In 1990, she moved to the Capay Valley northwest of Davis, where she learned organic farming at Full Belly Farm.

Nigel Walker says he used to be a “Safeway slave,” involved in large-scale commercial agricultural production in England. But there was no joy in it for him.

Now, as he looks around their fledgling 17-acre farm, Walker waxes poetic about what it means to grow things and sell directly to those who consume them. “It gives us great pleasure when people come back and tell us how wonderful something tasted,” he says. “It’s such a joyous thing.” The market is a special place for many who shop there, Walker says.

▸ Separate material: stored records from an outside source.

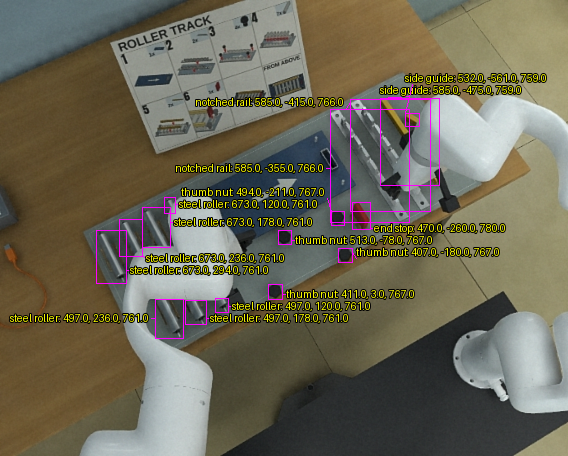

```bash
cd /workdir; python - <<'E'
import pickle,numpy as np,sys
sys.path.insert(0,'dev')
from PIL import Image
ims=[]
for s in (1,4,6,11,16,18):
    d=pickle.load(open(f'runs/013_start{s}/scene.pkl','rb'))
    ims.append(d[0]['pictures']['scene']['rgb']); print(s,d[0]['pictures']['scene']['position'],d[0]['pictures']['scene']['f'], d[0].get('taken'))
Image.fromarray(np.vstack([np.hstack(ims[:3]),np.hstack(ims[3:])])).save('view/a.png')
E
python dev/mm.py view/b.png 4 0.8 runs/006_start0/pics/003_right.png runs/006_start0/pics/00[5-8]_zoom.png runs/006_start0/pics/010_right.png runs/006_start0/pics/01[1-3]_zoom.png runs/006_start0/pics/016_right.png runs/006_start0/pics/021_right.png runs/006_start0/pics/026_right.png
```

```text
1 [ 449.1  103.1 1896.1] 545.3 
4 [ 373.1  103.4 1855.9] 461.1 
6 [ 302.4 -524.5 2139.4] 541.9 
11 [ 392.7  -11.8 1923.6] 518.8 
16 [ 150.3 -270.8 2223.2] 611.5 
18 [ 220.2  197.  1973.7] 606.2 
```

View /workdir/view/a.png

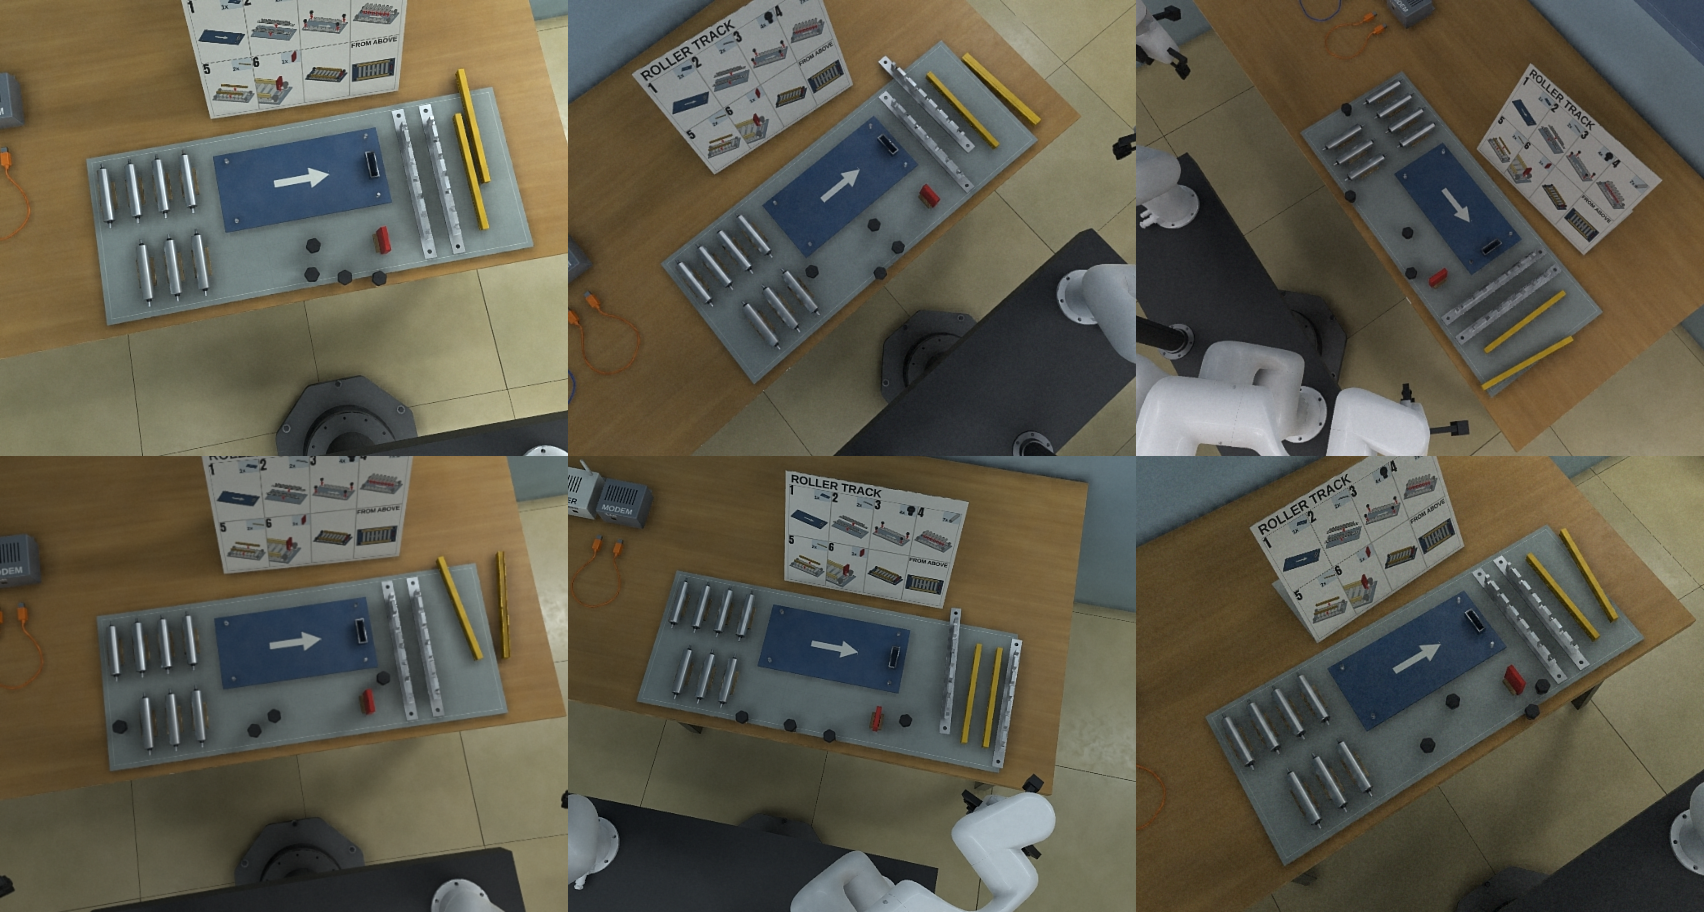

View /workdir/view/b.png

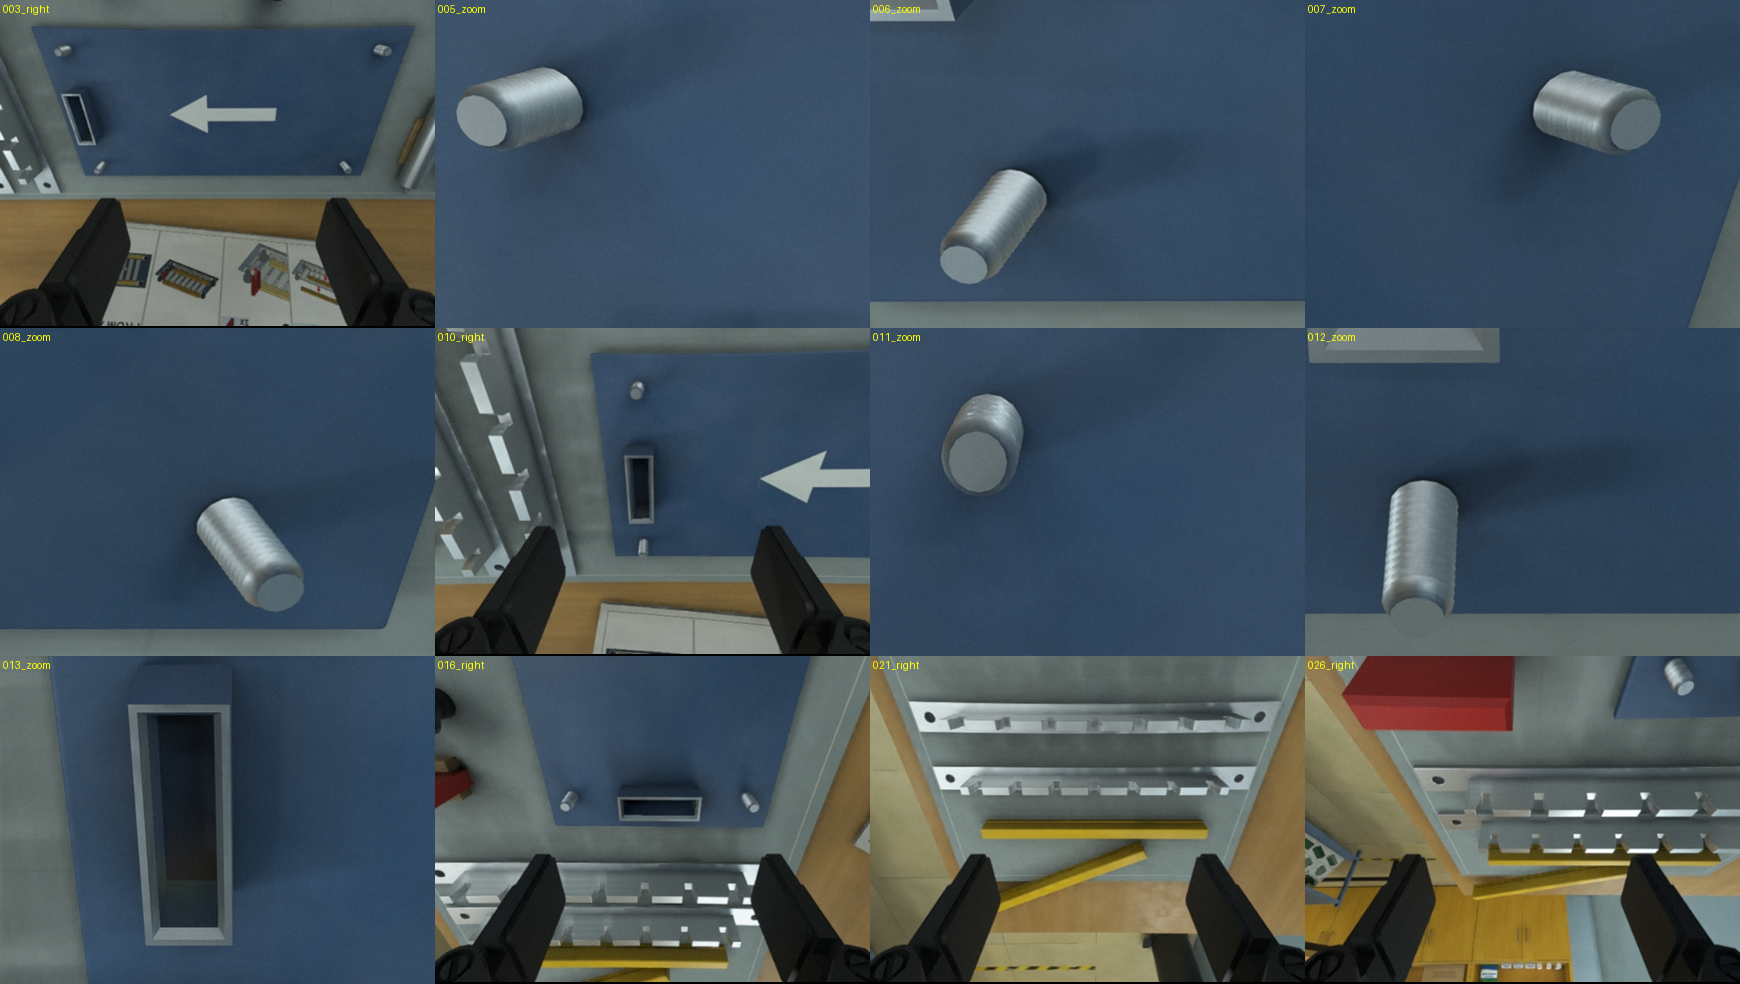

“One lady says it’s like church for her,” a place to connect and achieve understanding, he says. Walker fondly remembers another customer who picked up a tomato and said, “Ah, I can still feel the sun on them.” For the Walkers, the farm is an ongoing experiment. They are in the midst of their third season on the land, which they rent from an owner who is supportive of their ideas. They grow a wide variety of herbs, vegetables, flowers and whatever else catches their fancy and makes good business sense. Last year, they put in their first fruit trees and are excitedly watching the first peaches develop. Their goal is to have a steady flow of crops throughout the year, without overloading on any one thing. Walker can’t stand the thought of treating produce as something that must be gotten “rid of” or dumped. “What a horrible thought,” he says.

As the sun sinks lower in the western sky, Frances Walker tends to the chicken coop that has been placed in the middle of a fenced field. The chickens are also an experiment–in labor-saving fertilizer. The verdict on the project is not yet in.

“I think in this business, you’ve got to be prepared to make a fool out of yourself,” Nigel Walker says. After all, sometimes crazy ideas do work.

For the Walkers, farming is a philosophical exercise as well as a livelihood. But Nigel Walker is quick to remind you that first and foremost, farming is endless hard work. “The romance soon wears off,” he says. “What keeps me going is the customers.” Walker has one word to describe those hardy customers who come out in the rain to buy produce: “Incredible.”